Note that where errors and exceptions lead us is in questions on how to
handle them. And beyond a couple of well known patterns ("dump and
crash" or "dump and continue with next iteration"), error handling is
very adhoc to a particular application and particular error(s). Seen
from that angle, Trio wants to vendor-lock the entire language into its
particular (experimental) way of handling multiple errors.
So yes, maybe being well aware that you're handling exactly Trio's (or
asyncio's, or context manager's) error isn't bad thing actually. And if
it's clear that multiple asyncio frameworks are interested in sharing
common exception base class for such usecases, then it could be
introduced on the "asyncio" package level, or maybe even better, as a
module similar to "concurrent.futures".
> And your users don't need to
> learn how your particular exception group works because they know
> that you are using the builtin one.
>
> I see the aesthetic value of your suggestion, but does it have
> practical advantages in light of the above?

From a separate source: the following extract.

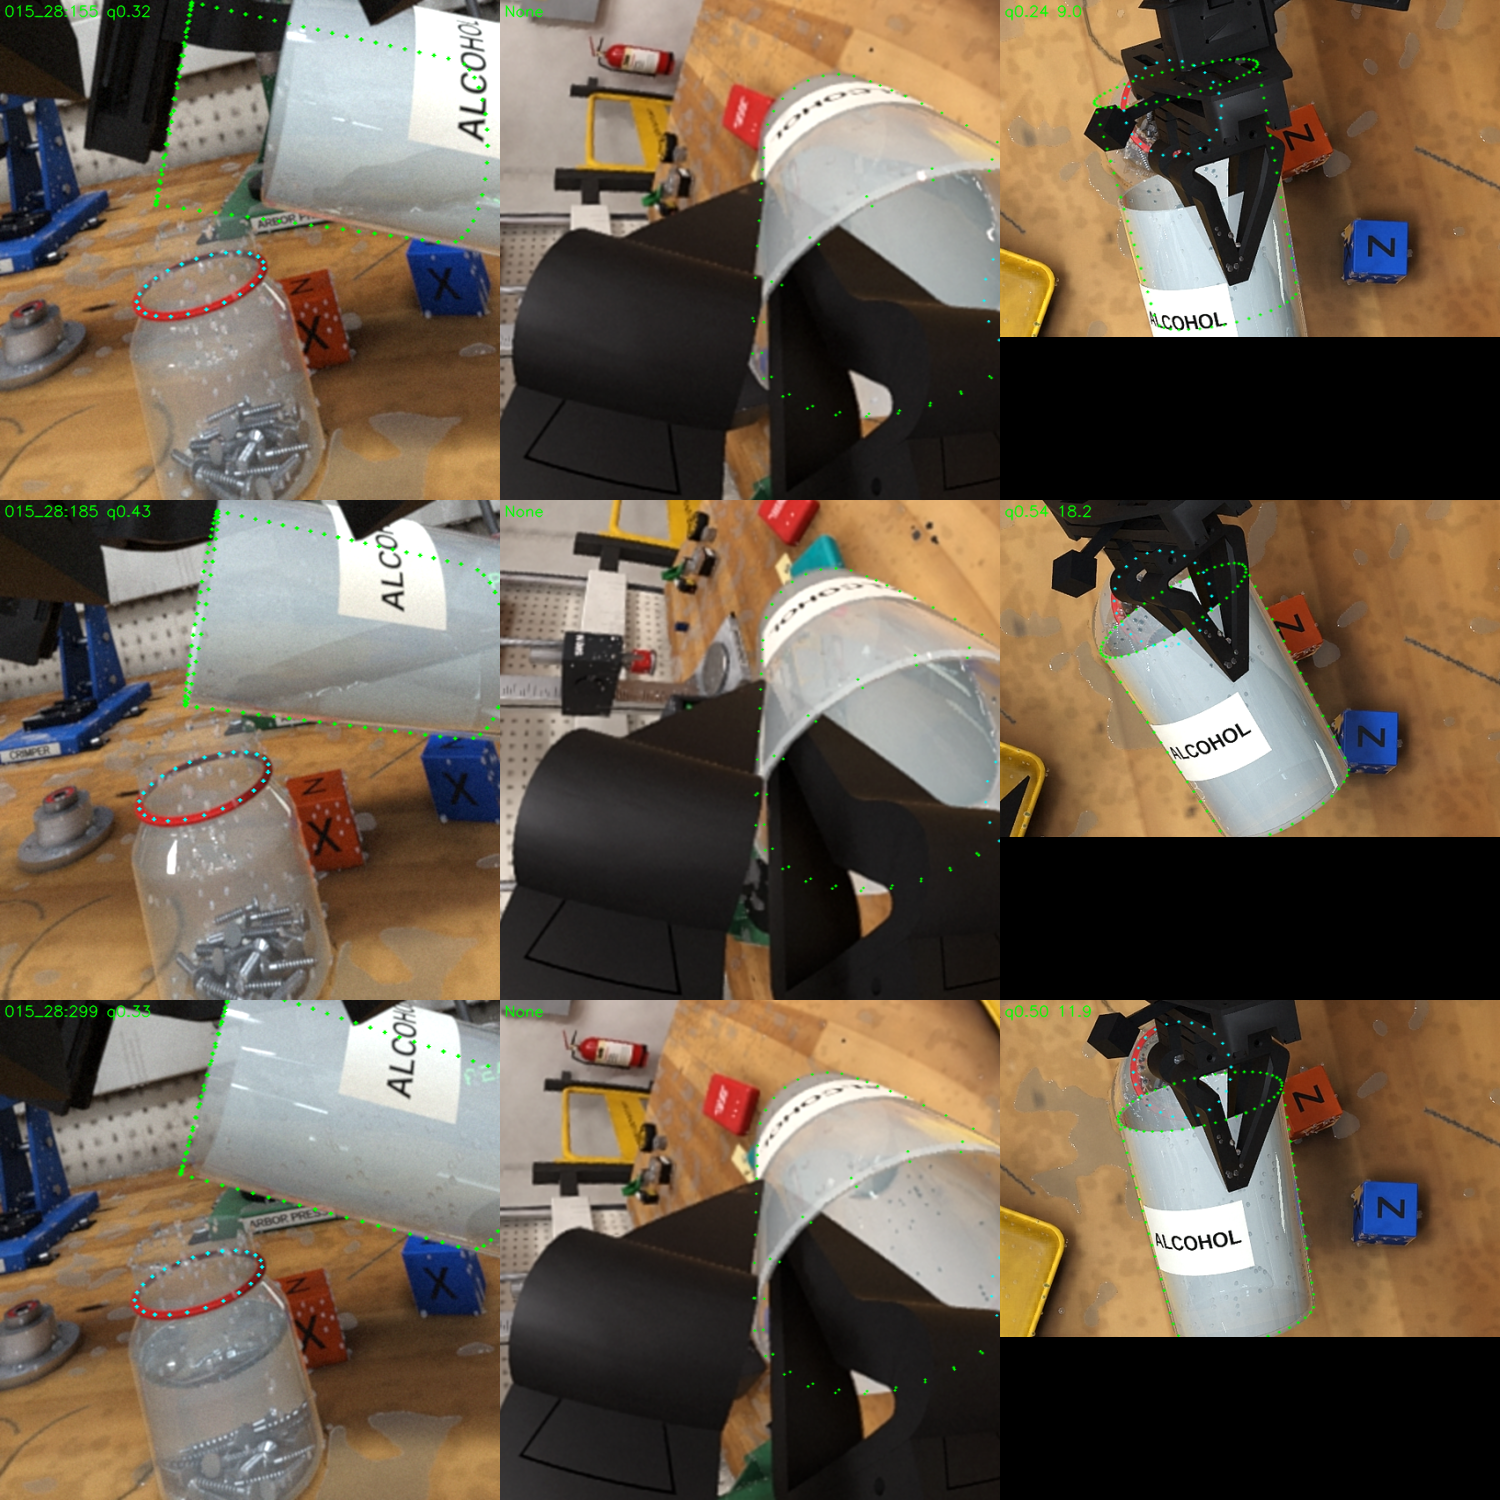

The concern is that it codifies pretty complex and special-purpose
things on the language level. And it seems that the whole concept is
rather experimental and "original design". We can compare that with
another sufficiently complex feature which landed recently: pattern
matching. At all phases of the design and discussion of that feature,
one of the guiding principles was: "Many other languages implement it,
so we know it's generally useful, and have design space more or less
charted, and can vary things to find local optimum for Python".
Contrary to that, the original PEP654 didn't refer to (cross-language,
cross-framework) prior art in handling multiple errors, and I don't see
that changed in the latest version. So I'm sorry, but it seems like NIH
feature of a specific 3rd-party framework being promoted to a whole
language's way of doing things.
Under such circumstance, I guess it would be good idea to try to
decouple behavior of that feature from the languages core, and make
aspects of behavior more explicit (following "explicit is better than
implicit" principle), and allow to vary/evolve it without changing the
core language.
I tried to draft a scheme aspiring to allow that. (Which would
definitely need more work to achieve parity with functionality in
PEP654, because again, it tries to codify rather complex and "magic"
behavior. Where complex and magic behavior in exception handling is
itself of concern, so making it more explicit may be a good idea. (A
good "how other languages deal with it") review would mention that Go,
Rust, Zig, etc. don't have and condemn exception handling at all (normal
simple classy exceptions, not magic we discuss here!)).